For the estimated 1.3 million people who arrive at border crossings between Mexico and the United States each year, migration is a perilous proposition. Those who reach the border face long waits to make asylum claims and risk being detained or sent back to their countries of origin where some face certain death.
Researchers on both sides of the border are studying migration and its threats to human rights and human security, but Anna Ochoa O’Leary worries that working in silos increases the risks that critical information will be lost.
“There are a lot of us doing this work, but we need to collaborate across the borders or we’re only studying half of the story,” says O’Leary, head of the Mexican-American Studies department at the University of Arizona. “We cannot really understand what is going on—or what needs to be done—unless we are collecting and sharing information from both sides of the border.”

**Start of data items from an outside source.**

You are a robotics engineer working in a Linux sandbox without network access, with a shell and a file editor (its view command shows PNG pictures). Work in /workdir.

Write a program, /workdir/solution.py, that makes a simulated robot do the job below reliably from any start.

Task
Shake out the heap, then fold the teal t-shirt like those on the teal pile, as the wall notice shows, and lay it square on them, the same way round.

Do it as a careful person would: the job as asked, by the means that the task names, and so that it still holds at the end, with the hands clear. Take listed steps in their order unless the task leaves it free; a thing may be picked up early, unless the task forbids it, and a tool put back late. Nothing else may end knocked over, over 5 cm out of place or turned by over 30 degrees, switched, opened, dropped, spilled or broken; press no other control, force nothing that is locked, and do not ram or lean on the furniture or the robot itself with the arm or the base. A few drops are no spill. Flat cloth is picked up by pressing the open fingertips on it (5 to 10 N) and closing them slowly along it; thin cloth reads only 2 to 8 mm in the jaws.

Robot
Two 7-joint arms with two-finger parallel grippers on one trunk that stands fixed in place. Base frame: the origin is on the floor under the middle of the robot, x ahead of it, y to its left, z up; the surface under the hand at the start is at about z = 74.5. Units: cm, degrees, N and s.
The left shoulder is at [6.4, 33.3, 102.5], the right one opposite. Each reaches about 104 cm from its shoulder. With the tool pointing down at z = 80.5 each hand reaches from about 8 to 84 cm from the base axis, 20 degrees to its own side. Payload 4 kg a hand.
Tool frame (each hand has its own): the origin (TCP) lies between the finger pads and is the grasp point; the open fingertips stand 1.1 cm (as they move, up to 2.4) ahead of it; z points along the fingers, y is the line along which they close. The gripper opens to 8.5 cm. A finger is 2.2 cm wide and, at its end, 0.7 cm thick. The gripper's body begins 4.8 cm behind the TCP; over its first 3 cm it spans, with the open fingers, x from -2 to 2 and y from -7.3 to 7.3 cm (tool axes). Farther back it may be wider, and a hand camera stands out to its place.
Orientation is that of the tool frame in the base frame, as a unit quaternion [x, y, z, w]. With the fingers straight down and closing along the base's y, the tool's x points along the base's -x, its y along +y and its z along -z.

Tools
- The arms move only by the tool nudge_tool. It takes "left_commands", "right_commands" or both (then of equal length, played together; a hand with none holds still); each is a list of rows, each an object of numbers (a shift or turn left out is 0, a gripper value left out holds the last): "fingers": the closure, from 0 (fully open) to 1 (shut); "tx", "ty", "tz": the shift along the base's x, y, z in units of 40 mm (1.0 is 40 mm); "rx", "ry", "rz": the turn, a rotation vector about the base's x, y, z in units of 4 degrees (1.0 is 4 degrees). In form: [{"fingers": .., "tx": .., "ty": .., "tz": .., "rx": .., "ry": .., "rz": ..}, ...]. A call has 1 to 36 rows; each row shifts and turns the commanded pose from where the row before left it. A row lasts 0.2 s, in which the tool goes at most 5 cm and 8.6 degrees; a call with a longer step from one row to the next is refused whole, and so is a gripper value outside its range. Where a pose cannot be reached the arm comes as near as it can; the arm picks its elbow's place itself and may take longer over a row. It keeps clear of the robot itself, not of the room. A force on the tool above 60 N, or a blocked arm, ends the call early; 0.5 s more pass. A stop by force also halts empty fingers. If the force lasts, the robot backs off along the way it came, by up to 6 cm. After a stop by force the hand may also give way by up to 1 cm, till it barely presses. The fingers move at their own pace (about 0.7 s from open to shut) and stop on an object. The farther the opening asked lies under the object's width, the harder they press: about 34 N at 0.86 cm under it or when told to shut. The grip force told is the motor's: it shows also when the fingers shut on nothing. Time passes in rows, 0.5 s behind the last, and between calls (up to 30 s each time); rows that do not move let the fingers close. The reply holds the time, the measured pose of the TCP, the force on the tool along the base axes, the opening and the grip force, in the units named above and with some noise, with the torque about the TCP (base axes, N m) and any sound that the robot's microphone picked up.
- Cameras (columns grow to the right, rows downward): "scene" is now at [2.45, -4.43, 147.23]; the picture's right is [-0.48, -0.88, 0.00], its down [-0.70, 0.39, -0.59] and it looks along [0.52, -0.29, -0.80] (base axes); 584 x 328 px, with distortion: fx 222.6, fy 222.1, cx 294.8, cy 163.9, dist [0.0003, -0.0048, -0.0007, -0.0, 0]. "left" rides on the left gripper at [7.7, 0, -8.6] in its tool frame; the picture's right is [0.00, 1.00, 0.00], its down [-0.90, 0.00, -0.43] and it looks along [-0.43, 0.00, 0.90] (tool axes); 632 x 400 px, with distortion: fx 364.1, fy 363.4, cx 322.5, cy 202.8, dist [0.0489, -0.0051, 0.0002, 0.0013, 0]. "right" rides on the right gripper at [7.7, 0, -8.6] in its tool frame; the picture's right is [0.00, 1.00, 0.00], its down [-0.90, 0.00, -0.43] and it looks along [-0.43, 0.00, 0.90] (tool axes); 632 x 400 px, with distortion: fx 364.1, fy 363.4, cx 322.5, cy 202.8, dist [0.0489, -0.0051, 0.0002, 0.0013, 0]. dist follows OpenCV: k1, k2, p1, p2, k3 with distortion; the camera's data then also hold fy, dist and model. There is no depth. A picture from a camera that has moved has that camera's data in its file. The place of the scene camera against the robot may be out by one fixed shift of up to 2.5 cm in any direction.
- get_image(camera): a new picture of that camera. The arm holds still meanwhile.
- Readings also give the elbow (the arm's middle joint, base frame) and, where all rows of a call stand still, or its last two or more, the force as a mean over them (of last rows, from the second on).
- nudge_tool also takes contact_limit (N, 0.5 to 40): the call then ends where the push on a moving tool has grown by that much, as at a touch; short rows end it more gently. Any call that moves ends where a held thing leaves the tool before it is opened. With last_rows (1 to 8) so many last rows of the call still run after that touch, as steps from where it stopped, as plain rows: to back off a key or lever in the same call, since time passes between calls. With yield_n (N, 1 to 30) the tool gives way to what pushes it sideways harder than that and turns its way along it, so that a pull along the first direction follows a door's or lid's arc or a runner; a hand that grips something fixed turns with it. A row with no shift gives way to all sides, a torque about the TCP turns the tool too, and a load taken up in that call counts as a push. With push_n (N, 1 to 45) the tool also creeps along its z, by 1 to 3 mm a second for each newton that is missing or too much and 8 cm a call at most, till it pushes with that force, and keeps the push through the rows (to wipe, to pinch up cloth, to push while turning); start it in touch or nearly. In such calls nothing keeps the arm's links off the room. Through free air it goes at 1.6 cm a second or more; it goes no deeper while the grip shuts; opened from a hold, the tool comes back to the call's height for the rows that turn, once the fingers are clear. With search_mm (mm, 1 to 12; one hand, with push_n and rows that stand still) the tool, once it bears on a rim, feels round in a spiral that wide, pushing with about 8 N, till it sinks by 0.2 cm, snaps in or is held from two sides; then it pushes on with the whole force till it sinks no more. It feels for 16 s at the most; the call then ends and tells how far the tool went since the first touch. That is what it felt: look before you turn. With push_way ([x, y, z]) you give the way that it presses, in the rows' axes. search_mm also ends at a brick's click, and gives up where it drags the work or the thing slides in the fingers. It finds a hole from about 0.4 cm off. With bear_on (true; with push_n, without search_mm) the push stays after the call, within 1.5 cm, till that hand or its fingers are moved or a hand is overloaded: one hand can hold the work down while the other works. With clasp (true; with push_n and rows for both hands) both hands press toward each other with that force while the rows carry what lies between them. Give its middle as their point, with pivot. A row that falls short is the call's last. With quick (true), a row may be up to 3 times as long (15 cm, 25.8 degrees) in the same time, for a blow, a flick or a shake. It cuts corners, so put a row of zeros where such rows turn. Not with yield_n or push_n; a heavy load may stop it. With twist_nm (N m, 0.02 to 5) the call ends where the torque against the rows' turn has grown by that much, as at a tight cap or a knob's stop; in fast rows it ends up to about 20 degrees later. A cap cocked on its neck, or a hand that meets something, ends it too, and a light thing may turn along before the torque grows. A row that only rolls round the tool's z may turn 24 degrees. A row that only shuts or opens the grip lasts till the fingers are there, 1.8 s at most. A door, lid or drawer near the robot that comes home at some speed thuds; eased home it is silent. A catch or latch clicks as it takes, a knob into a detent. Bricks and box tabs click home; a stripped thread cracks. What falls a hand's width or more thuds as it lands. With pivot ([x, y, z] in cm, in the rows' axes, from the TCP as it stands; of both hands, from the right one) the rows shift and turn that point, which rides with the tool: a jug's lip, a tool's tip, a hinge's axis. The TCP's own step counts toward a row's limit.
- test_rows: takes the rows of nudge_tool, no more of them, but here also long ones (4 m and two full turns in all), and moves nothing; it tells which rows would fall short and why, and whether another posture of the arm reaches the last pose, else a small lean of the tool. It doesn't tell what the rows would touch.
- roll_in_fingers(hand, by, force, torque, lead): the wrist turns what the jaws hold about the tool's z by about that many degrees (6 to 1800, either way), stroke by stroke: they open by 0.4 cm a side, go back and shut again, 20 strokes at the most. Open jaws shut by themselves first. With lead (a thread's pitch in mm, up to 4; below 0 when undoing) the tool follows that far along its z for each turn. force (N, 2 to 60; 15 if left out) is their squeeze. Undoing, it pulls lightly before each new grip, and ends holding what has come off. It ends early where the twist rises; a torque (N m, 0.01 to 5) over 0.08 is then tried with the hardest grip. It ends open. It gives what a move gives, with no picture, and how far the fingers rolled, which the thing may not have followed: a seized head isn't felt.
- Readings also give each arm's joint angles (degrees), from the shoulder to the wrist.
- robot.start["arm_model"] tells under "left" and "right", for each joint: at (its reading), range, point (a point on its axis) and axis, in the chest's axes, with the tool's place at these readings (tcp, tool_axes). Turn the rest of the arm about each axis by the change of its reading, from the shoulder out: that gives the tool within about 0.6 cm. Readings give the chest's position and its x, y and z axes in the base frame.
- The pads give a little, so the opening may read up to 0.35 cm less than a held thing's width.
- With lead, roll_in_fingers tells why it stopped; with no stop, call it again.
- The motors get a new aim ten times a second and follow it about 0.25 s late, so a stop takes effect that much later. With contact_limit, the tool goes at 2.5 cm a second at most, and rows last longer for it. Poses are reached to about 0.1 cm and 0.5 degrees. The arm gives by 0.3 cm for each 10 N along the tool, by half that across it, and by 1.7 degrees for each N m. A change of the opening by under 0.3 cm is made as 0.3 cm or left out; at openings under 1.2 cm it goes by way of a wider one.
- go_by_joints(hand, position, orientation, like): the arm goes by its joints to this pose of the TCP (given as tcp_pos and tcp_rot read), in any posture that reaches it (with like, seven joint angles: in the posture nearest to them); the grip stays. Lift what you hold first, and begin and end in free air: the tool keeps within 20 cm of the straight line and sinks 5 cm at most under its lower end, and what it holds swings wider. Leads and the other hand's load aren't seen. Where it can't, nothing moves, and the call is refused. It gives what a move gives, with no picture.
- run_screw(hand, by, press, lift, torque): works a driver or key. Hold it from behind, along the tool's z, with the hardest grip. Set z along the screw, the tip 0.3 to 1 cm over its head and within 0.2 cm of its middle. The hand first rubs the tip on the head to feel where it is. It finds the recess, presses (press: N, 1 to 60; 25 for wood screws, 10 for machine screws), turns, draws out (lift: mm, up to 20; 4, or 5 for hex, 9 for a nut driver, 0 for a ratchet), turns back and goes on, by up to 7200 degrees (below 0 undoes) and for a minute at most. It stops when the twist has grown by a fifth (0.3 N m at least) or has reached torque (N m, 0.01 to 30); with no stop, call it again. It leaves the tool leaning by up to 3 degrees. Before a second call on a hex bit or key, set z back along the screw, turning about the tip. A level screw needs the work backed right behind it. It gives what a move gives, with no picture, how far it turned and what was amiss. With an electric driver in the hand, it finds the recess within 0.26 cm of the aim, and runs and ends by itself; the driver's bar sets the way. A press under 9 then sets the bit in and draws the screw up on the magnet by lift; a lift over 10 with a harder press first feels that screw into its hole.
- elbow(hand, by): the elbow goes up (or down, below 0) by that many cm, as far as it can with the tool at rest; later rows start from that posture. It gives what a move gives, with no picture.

Seeking Multicultural Solutions
In 2018, UArizona and National Autonomous University of Mexico (UNAM) established the Binational Research Consortium on Migration, Human Security and Human Rights. The Consortium formalized an agreement between the institutions to collaborate on social sciences research to strengthen data on migration, human rights and human security. The goal is to develop interdisciplinary, multicultural solutions that could inform policy, explains Luis E. Coronado Guel, director of SBS-Mexico Initiatives at UArizona.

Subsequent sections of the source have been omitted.